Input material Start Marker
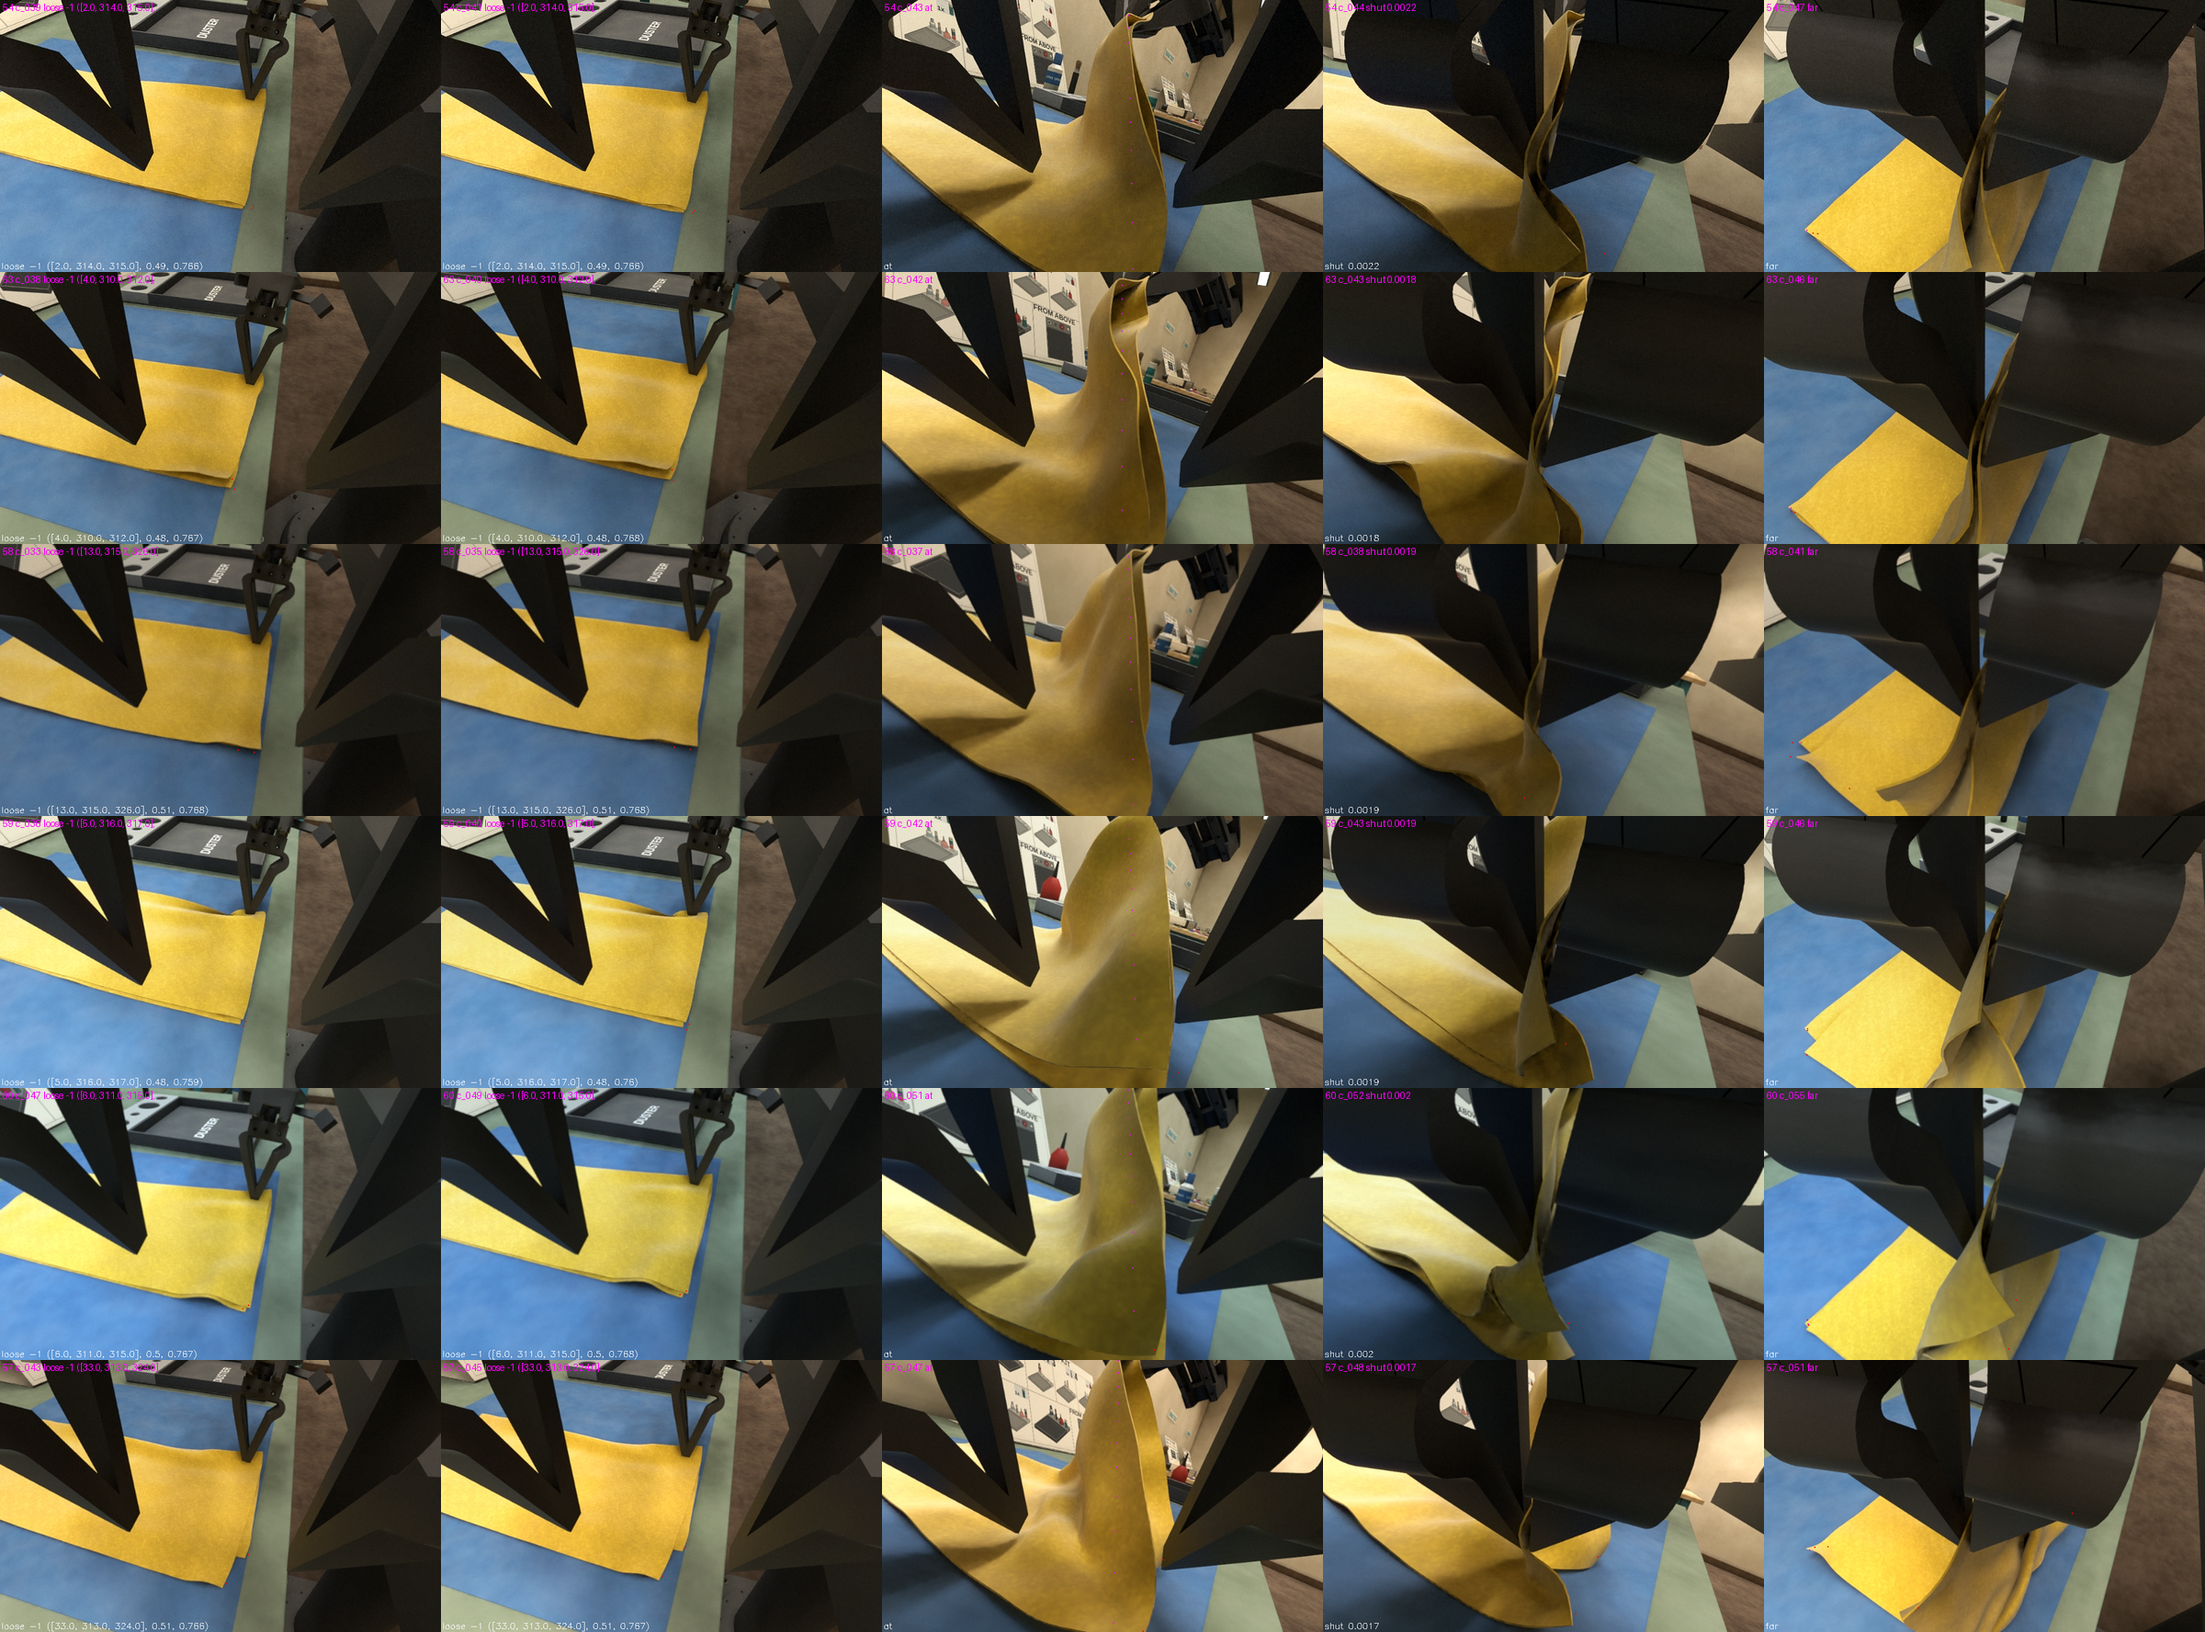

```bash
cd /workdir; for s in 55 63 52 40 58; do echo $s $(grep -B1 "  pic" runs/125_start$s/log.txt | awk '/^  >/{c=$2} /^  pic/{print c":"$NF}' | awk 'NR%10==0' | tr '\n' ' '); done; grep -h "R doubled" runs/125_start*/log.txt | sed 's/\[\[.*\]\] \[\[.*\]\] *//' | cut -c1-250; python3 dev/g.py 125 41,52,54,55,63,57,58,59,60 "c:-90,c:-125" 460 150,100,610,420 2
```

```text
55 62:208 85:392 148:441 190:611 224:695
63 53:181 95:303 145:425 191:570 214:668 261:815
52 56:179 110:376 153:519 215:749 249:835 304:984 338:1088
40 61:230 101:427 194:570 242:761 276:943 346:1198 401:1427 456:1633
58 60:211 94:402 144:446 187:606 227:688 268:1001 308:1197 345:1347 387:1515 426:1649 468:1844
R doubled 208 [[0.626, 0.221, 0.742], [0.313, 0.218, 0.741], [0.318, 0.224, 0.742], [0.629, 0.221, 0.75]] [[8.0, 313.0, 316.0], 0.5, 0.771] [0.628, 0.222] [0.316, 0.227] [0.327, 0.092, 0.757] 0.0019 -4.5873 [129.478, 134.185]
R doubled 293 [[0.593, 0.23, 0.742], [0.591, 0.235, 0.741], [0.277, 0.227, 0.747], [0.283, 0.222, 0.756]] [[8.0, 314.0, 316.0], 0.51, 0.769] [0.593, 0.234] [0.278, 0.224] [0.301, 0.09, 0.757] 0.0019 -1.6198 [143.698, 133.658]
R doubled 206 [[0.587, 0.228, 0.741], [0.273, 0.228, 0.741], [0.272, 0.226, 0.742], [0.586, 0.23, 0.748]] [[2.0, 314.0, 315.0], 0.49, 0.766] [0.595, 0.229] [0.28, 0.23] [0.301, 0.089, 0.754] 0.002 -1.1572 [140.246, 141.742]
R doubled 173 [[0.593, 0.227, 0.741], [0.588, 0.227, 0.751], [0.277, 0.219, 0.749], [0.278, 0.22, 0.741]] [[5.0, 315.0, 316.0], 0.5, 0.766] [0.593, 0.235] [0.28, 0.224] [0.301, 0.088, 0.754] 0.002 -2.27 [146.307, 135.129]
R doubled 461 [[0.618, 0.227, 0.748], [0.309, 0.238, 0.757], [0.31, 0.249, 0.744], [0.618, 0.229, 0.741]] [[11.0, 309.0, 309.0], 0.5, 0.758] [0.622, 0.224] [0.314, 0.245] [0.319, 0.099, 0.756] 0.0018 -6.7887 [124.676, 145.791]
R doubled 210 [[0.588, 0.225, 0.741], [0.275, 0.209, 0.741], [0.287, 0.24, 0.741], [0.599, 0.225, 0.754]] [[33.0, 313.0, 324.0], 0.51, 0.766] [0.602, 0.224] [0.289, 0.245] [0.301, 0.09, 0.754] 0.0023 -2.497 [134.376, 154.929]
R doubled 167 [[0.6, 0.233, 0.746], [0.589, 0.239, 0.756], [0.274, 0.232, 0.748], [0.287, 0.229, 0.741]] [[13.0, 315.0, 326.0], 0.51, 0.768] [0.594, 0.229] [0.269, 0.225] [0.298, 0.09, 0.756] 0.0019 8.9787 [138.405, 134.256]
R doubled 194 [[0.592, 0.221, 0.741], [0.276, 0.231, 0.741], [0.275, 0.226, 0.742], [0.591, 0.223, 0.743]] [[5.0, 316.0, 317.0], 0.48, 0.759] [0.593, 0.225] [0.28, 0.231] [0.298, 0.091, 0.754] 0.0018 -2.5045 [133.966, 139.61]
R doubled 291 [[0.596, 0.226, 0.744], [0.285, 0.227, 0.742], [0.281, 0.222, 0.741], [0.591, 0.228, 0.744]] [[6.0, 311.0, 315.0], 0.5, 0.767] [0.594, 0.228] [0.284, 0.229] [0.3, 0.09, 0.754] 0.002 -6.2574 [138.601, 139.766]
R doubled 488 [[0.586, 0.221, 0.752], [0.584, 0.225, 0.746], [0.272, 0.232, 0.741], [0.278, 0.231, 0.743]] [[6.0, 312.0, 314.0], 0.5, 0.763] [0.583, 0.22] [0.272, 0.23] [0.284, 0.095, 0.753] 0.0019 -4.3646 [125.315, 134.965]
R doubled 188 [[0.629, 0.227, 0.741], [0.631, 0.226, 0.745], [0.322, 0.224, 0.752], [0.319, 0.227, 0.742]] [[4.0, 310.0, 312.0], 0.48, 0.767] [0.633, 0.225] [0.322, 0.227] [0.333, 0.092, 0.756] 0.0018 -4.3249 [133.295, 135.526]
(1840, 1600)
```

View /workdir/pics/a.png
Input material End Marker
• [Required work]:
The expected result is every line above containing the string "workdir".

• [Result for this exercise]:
cd /workdir; for s in 55 63 52 40 58; do echo $s $(grep -B1 "  pic" runs/125_start$s/log.txt | awk '/^  >/{c=$2} /^  pic/{print c":"$NF}' | awk 'NR%10==0' | tr '\n' ' '); done; grep -h "R doubled" runs/125_start*/log.txt | sed 's/\[\[.*\]\] \[\[.*\]\] *//' | cut -c1-250; python3 dev/g.py 125 41,52,54,55,63,57,58,59,60 "c:-90,c:-125" 460 150,100,610,420 2
View /workdir/pics/a.png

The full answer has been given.